On November 10, 1998, the debtor filed a petition seeking protection under Chapter 7 of the Bankruptcy Code. At that [326]*326time, the debtor owed VCCU approximately $10,440.00 on the Ranger Loan. The debtor continued to possess the Ranger postpetition, claiming it to be exempt. We have no record that the debtor’s claimed exemption was challenged. Although the debtor did not reaffirm the Ranger Loan, he continued to make payments on it after the petition date, paying VCCU a total of $1,186.00 (“Postpetition Payments”). VCCU filed a proof of claim in the debtor’s case, asserting a claim for the portions of the three loans that remained unpaid by the debtor on the petition date. In addition to an unsecured claim, VCCU asserted a secured claim based, in part, on the Ranger Loan.

In February 1999, the Trustee filed an Application with the bankruptcy court representing that he and VCCU had agreed that VCCU’s lien on the Ranger was avoidable because it was perfected within ninety days of the debtor’s petition date. The bankruptcy court approved the Trustee’s Application, avoiding VCCU’s lien and preserving the lien for the benefit of the estate (“Agreed Order”).

After the entry of the Agreed Order, the debtor continued to possess the Ranger. Although he ceased making payments to VCCU, he continued to make postpetition payments related to the Ranger to the Trustee. VCCU amended its proof of claim to reduce the amount of its secured claim due to the avoidance of its hen on the Ranger and to correspondingly increase the amount of its unsecured claim.

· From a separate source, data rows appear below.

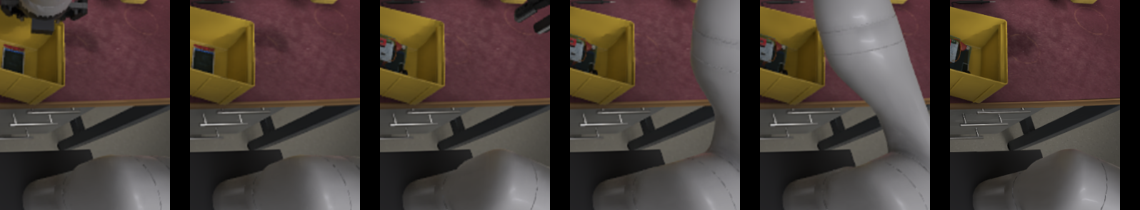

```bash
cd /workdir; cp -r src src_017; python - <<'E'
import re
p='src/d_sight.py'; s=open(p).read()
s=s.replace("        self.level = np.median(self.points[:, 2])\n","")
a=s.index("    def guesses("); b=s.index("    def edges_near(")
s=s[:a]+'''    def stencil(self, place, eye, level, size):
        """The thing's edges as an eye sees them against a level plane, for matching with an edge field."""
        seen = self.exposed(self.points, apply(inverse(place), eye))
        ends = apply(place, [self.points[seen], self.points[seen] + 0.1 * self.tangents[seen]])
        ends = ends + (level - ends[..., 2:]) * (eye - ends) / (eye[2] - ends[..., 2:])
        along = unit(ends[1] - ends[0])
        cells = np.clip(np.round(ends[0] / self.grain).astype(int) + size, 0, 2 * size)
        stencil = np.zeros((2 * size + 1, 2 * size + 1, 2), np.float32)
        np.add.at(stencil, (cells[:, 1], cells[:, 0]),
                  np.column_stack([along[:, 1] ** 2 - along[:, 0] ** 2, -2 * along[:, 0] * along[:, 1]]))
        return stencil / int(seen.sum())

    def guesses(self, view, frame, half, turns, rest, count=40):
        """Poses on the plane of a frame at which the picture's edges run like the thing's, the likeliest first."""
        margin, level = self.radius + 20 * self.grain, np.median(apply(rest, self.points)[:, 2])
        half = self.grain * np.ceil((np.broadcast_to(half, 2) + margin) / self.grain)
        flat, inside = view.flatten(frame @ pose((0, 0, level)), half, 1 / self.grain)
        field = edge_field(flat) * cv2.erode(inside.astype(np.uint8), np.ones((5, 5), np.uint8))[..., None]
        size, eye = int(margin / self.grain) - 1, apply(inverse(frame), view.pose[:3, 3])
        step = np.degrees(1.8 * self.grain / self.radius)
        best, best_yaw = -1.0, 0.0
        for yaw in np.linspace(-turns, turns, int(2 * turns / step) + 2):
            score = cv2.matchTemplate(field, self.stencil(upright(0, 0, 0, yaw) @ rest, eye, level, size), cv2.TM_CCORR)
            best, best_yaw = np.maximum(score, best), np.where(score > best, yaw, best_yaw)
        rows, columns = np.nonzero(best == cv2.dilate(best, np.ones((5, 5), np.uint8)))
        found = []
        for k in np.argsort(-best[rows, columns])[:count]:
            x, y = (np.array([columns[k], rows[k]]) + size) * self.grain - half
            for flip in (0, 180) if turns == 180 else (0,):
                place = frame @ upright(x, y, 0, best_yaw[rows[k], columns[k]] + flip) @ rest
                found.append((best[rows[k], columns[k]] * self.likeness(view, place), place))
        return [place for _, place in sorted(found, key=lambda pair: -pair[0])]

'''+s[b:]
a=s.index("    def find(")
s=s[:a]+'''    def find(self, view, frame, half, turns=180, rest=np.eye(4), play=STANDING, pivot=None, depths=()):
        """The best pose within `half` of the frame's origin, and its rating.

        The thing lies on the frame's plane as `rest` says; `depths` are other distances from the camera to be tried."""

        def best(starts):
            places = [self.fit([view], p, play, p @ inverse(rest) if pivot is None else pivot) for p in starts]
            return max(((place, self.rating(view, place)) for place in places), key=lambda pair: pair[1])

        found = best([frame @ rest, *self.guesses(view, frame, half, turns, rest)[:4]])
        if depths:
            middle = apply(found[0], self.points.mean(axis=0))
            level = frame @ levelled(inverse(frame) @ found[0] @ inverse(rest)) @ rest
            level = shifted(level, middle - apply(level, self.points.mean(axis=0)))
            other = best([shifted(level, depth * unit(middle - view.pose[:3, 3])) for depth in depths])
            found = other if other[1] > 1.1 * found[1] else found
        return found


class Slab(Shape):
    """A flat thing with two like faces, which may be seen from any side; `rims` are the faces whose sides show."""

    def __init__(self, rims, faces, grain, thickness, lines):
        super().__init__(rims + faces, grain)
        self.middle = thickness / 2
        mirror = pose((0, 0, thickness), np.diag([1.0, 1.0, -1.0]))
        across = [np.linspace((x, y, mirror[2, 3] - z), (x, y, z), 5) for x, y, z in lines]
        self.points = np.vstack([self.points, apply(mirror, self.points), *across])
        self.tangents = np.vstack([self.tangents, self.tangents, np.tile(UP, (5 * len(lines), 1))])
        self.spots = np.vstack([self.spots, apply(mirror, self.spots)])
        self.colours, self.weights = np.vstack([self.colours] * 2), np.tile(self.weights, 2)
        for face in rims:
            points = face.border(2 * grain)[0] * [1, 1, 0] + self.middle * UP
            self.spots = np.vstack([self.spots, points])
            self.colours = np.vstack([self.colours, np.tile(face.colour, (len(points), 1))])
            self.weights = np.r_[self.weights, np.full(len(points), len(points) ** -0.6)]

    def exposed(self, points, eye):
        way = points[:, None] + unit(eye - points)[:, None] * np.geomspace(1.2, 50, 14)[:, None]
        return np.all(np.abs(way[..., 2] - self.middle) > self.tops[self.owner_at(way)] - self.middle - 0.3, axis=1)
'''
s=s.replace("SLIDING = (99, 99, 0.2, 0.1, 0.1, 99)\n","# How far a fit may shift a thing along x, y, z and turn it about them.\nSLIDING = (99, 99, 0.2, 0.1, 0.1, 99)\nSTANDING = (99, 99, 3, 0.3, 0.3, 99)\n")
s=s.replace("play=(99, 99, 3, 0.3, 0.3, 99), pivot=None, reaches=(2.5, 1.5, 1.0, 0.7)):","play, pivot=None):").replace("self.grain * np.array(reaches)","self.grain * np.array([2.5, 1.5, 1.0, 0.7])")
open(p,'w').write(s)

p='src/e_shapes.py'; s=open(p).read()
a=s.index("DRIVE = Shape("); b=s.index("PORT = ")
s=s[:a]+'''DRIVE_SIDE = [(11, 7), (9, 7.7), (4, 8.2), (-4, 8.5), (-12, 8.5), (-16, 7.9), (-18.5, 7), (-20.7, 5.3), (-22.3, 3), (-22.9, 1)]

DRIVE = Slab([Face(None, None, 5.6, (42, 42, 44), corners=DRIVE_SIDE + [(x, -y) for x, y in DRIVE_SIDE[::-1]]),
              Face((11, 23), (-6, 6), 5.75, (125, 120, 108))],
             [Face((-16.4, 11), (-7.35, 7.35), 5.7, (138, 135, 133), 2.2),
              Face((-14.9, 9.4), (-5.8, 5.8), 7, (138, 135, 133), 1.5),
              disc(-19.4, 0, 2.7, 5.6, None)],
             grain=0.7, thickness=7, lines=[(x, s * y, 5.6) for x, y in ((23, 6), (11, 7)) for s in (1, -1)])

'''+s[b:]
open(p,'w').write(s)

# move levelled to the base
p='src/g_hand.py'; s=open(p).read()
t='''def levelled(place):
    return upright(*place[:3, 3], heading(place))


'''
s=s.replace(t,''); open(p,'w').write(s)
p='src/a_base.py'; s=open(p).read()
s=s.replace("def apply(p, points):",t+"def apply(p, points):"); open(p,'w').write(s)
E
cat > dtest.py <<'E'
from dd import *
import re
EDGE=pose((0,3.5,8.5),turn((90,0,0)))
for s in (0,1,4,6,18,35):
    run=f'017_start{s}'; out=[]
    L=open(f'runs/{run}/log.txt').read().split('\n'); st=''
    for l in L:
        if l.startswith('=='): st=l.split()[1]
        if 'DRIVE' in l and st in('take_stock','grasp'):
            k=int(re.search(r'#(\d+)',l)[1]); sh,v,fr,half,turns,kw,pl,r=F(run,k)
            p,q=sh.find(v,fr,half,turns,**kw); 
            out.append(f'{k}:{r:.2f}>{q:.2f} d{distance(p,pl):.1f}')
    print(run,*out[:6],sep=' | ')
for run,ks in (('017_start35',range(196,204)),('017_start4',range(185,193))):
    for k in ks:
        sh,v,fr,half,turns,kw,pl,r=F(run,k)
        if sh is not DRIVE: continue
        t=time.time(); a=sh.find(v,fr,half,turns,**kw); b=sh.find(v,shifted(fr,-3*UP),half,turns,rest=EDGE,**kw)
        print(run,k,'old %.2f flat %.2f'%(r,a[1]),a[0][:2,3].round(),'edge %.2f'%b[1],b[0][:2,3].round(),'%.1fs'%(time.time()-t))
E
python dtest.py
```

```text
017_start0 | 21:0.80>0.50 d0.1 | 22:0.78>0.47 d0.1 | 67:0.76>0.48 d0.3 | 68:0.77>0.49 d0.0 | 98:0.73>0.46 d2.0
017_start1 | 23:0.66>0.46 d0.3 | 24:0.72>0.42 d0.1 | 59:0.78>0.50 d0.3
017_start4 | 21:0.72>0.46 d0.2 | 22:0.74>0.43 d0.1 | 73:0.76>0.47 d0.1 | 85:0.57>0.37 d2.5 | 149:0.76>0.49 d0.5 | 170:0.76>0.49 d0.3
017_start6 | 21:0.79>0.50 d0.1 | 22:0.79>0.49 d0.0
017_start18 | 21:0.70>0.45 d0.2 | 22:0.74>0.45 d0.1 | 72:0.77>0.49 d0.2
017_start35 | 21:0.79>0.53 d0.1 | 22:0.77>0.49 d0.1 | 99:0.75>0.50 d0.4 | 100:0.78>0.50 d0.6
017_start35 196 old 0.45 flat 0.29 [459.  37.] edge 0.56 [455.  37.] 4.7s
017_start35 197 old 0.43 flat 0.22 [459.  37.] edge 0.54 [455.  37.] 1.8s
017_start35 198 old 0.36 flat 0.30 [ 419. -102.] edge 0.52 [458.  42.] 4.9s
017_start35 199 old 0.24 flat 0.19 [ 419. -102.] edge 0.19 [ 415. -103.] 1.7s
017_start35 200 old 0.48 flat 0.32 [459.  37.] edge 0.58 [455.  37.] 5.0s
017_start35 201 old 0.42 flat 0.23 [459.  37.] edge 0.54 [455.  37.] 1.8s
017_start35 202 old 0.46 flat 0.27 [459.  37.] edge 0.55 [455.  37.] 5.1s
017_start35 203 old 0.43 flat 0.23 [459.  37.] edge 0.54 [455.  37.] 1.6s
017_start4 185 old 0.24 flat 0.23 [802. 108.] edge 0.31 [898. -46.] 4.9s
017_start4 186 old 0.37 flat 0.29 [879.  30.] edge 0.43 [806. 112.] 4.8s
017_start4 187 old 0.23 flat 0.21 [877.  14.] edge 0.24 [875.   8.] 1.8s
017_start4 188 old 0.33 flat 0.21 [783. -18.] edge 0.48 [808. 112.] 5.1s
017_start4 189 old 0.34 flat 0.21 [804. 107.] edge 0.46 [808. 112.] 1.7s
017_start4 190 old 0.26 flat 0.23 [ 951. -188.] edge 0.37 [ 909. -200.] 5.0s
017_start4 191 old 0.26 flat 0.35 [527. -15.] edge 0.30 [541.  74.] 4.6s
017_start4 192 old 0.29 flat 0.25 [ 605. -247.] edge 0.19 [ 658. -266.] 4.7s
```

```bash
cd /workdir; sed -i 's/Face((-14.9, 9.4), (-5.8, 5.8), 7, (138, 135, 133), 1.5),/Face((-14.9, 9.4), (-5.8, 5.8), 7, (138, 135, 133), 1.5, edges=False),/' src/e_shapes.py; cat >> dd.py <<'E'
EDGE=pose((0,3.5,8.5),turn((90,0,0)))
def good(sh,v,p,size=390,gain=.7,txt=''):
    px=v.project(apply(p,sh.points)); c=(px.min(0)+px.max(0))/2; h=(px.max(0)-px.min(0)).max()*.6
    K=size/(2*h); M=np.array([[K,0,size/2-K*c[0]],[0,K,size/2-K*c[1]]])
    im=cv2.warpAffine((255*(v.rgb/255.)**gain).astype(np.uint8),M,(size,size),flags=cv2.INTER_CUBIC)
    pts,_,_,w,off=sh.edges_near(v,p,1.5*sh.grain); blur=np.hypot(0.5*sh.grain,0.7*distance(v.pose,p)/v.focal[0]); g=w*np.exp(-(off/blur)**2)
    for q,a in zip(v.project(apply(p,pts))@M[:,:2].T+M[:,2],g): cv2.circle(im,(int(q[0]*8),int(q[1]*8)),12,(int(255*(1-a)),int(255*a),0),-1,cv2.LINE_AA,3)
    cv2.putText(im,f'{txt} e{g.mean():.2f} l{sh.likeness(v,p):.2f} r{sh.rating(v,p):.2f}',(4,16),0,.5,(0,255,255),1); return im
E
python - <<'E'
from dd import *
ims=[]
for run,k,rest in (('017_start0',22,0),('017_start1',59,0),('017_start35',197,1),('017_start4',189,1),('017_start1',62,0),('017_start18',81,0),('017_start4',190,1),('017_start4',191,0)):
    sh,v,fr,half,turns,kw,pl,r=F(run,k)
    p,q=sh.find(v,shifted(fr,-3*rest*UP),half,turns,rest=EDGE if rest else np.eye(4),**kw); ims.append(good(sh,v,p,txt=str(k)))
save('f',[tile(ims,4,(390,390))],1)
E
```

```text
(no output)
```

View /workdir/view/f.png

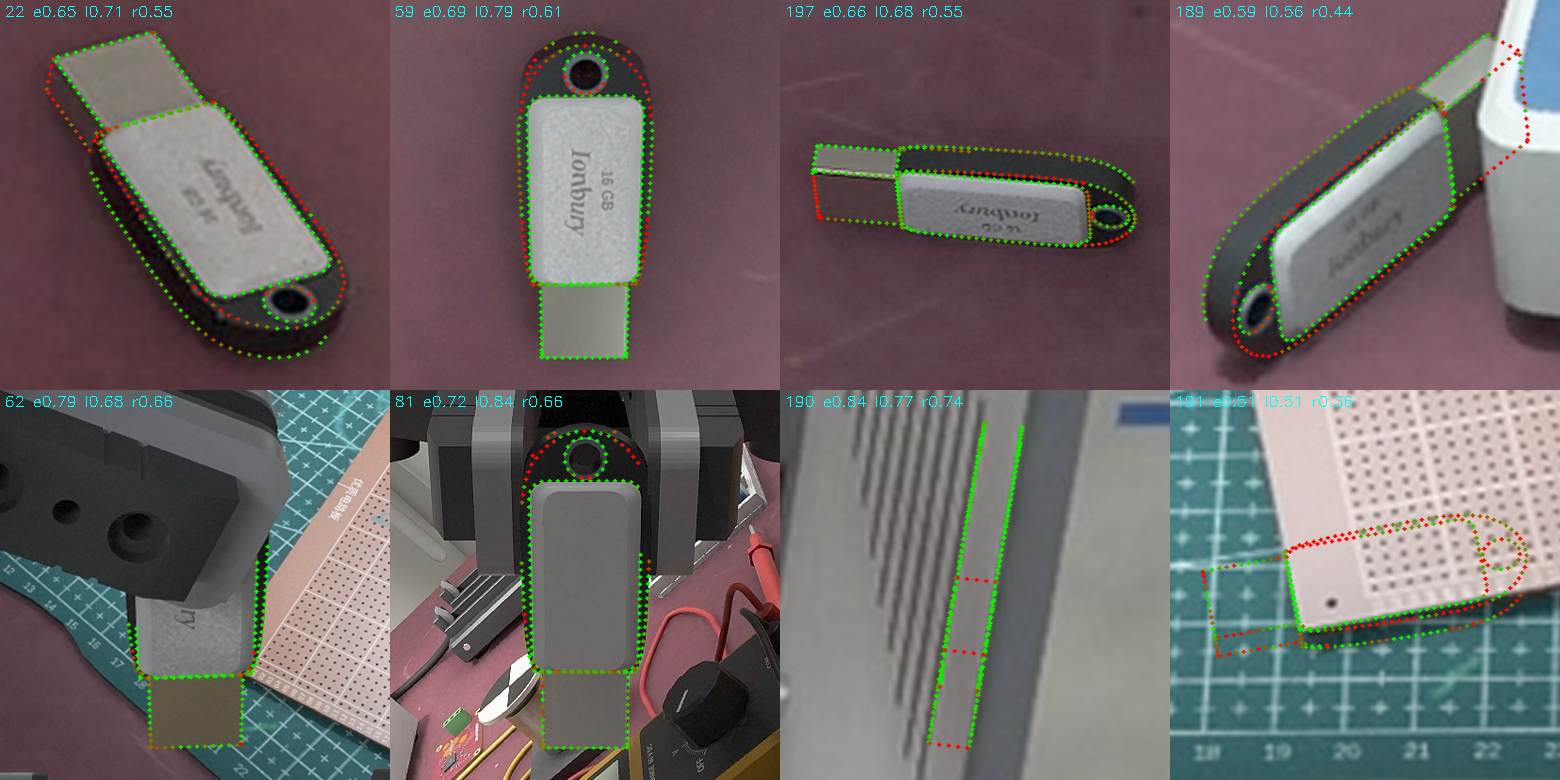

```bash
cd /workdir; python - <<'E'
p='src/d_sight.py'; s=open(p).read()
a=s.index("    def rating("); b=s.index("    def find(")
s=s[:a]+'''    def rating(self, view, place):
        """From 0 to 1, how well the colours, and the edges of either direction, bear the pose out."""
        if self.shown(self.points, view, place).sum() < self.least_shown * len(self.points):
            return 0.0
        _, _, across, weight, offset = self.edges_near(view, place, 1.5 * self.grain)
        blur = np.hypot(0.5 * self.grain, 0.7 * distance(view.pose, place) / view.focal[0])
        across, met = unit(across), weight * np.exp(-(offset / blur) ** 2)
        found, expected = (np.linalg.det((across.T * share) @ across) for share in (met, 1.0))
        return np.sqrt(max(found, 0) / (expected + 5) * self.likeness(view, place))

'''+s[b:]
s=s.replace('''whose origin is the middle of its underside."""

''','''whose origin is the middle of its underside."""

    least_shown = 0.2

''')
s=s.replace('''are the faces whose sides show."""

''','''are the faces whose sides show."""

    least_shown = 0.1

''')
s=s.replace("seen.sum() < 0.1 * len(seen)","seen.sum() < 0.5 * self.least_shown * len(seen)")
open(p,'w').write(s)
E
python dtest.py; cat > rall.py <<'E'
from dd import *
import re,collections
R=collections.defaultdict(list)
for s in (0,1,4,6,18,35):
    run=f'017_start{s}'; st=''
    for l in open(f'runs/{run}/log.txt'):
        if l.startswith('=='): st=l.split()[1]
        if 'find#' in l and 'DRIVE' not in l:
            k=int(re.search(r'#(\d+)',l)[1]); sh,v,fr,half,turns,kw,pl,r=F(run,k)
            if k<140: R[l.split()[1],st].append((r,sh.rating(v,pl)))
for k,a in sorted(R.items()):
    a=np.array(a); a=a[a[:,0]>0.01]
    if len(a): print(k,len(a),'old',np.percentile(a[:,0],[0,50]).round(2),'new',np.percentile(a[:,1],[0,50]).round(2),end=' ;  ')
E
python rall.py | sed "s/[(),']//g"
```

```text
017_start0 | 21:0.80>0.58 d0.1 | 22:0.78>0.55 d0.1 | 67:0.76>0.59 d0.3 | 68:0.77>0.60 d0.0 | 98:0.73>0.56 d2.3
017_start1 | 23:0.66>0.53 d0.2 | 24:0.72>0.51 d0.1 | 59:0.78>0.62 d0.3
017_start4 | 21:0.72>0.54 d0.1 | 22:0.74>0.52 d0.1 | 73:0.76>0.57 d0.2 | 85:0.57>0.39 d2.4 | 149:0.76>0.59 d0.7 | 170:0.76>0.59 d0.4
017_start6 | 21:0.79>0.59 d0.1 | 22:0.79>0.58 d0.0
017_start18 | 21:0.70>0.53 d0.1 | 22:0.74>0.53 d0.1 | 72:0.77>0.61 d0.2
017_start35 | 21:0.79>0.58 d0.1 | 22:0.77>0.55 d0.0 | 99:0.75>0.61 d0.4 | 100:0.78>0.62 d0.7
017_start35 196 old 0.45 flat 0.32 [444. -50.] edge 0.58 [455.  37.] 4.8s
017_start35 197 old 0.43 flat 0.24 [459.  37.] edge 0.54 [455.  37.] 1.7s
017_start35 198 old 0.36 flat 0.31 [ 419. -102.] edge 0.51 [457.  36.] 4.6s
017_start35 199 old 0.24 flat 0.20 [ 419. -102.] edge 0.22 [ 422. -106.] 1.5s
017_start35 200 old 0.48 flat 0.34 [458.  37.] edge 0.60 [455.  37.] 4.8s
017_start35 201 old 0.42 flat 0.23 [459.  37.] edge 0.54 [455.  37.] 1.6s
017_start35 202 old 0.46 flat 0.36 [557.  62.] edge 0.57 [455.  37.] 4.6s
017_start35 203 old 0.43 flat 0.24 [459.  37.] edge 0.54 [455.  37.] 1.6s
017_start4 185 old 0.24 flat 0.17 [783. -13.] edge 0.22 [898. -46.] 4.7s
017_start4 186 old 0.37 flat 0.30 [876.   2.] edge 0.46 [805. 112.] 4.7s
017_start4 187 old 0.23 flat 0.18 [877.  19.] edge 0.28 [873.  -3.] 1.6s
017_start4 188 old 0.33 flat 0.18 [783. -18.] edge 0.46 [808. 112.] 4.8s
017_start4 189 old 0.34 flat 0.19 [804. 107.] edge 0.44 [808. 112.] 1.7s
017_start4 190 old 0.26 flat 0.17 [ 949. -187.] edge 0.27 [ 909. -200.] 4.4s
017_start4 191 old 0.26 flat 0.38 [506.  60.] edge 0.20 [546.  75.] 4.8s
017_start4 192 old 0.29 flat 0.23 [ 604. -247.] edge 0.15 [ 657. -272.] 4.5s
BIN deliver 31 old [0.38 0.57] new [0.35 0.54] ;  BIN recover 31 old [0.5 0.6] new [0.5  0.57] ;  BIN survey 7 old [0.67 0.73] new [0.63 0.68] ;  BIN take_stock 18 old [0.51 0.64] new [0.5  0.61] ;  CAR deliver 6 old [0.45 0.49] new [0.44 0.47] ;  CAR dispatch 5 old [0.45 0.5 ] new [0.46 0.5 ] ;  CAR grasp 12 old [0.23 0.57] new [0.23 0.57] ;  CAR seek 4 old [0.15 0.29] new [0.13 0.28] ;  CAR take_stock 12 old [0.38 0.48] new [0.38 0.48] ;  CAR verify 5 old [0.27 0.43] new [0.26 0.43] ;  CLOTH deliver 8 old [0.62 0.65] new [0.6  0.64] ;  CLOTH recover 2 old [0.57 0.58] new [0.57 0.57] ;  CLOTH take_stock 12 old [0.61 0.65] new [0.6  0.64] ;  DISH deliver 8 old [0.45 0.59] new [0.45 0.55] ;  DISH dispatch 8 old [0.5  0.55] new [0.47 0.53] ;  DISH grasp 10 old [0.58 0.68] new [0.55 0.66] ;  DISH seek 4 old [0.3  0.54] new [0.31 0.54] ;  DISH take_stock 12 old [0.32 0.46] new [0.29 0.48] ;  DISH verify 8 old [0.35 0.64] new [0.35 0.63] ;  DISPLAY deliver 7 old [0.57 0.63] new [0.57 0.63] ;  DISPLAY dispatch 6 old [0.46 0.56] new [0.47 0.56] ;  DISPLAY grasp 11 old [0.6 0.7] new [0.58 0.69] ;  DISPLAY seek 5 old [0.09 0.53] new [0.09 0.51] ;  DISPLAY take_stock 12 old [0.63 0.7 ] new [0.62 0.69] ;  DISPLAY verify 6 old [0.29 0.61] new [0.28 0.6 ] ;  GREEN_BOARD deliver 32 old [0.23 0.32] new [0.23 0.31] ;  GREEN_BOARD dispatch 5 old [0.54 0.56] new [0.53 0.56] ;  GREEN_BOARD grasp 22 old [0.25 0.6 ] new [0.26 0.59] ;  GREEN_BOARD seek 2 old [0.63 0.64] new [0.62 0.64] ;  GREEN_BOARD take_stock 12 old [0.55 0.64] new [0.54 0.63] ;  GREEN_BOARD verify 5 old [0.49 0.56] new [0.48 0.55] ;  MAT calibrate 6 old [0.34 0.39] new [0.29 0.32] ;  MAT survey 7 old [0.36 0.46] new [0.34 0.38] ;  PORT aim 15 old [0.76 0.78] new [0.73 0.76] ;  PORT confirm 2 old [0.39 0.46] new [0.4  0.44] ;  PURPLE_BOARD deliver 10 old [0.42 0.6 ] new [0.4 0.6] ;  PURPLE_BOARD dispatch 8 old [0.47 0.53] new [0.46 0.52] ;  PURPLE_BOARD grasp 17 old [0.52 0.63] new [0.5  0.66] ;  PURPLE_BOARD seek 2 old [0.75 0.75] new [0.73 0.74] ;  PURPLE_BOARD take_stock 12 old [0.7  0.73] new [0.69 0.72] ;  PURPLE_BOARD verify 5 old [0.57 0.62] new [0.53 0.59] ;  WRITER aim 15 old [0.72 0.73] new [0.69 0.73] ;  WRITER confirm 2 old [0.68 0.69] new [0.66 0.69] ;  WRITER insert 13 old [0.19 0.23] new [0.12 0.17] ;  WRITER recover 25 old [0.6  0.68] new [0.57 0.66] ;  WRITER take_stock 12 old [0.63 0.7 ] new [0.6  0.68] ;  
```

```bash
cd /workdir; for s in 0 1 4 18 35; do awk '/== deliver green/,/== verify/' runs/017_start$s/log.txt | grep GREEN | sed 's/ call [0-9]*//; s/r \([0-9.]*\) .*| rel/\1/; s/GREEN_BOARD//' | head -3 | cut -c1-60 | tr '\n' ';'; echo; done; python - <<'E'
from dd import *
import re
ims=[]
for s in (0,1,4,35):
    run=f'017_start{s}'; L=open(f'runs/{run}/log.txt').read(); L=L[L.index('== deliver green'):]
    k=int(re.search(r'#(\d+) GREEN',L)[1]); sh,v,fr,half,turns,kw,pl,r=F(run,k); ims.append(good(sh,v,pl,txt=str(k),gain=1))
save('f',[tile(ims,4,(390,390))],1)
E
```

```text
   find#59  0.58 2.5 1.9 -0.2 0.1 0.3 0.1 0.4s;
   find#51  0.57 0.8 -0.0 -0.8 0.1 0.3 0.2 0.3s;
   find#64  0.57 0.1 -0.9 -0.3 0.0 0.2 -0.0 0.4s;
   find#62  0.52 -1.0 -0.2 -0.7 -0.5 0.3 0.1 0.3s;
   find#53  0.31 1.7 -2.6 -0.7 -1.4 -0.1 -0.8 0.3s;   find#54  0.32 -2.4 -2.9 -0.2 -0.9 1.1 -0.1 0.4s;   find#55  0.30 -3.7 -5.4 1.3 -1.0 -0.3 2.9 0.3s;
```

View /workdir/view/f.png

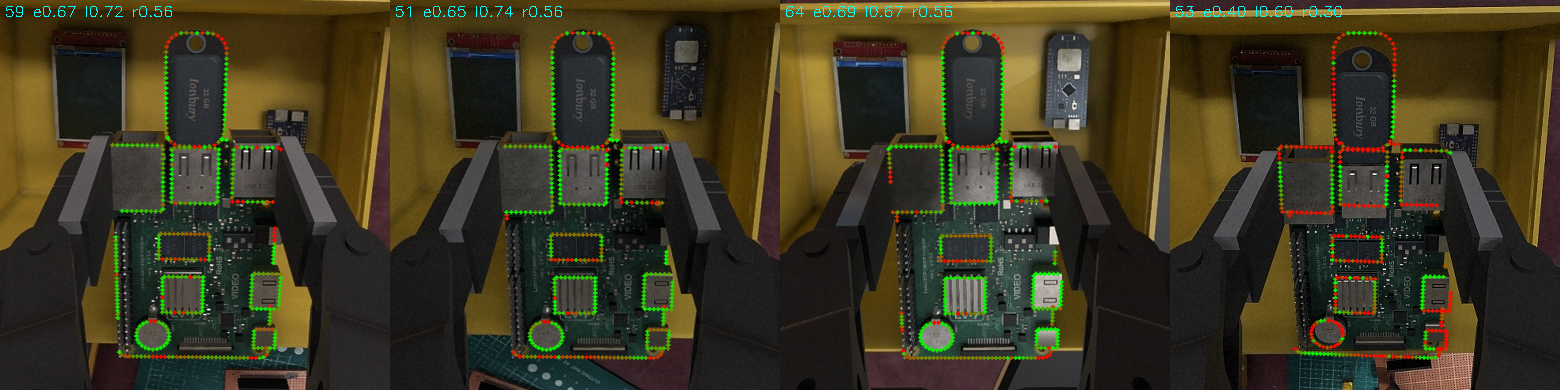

The Trustee subsequently filed a Complaint for Turnover and to Determine Rights (“Complaint”) against VCCU and the debtor, alleging that the Postpetition Payments were recoverable from VCCU as property of the estate. The debtor failed to answer the Complaint, and a default judgment was entered against him, which provided that “all payments respecting the avoided lien of [VCCU] in the ... Ranger will be made to the estate.” Appellant’s Appendix, p. 38, Order Granting Default Judgment Against Defendant Robert Max Rubia dated Oct. 22, 1999 ¶ 2. Furthermore, the default judgment directed the debtor to name the Trustee as the loss payee with regard to any insurance policy respecting the Ranger, and to provide the Trustee with continuous proof of insurance.

VCCU moved to dismiss the Complaint for lack of subject matter jurisdiction, arguing that (1) the Trustee had in rem rights against the Ranger, not in personam claims against VCCU, and (2) the Postpetition Payments were not property of the estate. The bankruptcy court denied VCCU’s motion to dismiss, holding that it had jurisdiction over the dispute.

After a trial, the bankruptcy court ruled from the bench that the Postpetition Payments were not recoverable by the Trustee because they were not property of the estate inasmuch as they were made from the debtor’s postpetition earnings. In a separate Order incorporating its bench ruling, the bankruptcy court dismissed the Complaint against VCCU with prejudice.

The Trustee filed a timely notice of appeal from the bankruptcy court’s final Order, and all parties have consented to this Court’s jurisdiction by failing to elect to have the appeal heard by the United States District Court for the District of Kansas. 28 U.S.C. § 158(a)(1) & (c)(1); Fed. R. Bankr.P. 8001-8002, 10th Cir. BAP L.R. 8001-1; see Quackenbush v. Allstate Ins. Co., 517 U.S. 706, 712, 116 S.Ct. 1712, 135 L.Ed.2d 1 (1996) (order is final if it “ ‘ends the litigation on the merits and leaves nothing for the court to do but execute the judgment.’ ”) (quoting Catlin v. United States, 324 U.S. 229, 233, 65 S.Ct. 631, 89 L.Ed. 911 (1945)).

II. Discussion

The issue in this appeal is whether the Trustee may recover the Postpetition Payments from VCCU. We review this question of law de novo. See Fed. R. Bankr.P. 8013; Pierce v. Underwood, 487 U.S. 552, 558, 108 S.Ct. 2541, 101 L.Ed.2d [327]*327490 (1988); Fowler Bros. v. Young (In re Young), 91 F.3d 1367, 1370 (10th Cir.1996).

The Trustee argues that the bankruptcy court erred in dismissing his Complaint because the Postpetition Payments are recoverable as property of the estate. In particular, he maintains that the avoided lien in the Ranger is property of the estate under 11 U.S.C. § 541(a)(4),2 and the Post-petition Payments are “proceeds” thereof under § 541(a)(6). While we question whether the Postpetition Payments are “proceeds,” we will not address this issue because a review of the rights of VCCU, the debtor, and the Trustee reveals that the Trustee is not entitled to the Postpetition Payments.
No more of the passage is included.